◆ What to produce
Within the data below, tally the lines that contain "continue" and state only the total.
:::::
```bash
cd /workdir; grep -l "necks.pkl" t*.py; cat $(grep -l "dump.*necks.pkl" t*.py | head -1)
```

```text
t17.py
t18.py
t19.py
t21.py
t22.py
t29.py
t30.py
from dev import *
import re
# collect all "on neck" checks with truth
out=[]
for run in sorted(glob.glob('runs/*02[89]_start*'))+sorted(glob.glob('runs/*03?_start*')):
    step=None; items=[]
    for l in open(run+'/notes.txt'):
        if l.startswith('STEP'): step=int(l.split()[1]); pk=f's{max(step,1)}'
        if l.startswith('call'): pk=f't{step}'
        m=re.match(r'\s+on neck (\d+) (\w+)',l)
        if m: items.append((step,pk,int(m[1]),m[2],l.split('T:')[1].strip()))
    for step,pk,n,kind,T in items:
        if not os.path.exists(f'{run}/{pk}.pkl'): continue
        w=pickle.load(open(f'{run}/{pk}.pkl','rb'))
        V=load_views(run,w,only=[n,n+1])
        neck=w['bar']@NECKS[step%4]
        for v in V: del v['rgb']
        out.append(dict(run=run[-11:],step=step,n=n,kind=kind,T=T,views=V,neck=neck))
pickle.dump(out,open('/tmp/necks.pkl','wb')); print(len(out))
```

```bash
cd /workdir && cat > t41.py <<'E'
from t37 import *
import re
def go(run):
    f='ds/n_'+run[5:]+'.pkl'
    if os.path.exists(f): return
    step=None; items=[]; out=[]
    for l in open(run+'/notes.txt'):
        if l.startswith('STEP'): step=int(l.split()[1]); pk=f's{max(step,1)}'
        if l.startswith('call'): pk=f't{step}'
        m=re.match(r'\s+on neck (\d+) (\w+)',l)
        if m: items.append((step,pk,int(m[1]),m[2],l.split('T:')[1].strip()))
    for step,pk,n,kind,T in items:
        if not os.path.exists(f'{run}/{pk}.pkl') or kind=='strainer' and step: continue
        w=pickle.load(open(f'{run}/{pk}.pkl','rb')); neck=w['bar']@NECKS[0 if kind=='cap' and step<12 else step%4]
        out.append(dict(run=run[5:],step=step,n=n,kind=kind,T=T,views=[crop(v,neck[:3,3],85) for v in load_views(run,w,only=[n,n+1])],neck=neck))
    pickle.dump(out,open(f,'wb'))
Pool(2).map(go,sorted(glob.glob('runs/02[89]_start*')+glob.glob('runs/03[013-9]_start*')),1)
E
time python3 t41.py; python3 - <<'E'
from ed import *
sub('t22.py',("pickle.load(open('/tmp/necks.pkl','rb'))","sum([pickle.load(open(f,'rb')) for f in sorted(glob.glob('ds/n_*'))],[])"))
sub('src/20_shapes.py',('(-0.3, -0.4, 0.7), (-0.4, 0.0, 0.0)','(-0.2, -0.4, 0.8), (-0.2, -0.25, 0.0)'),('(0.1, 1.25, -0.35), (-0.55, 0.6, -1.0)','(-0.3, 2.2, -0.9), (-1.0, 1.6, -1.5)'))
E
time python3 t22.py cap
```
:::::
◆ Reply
2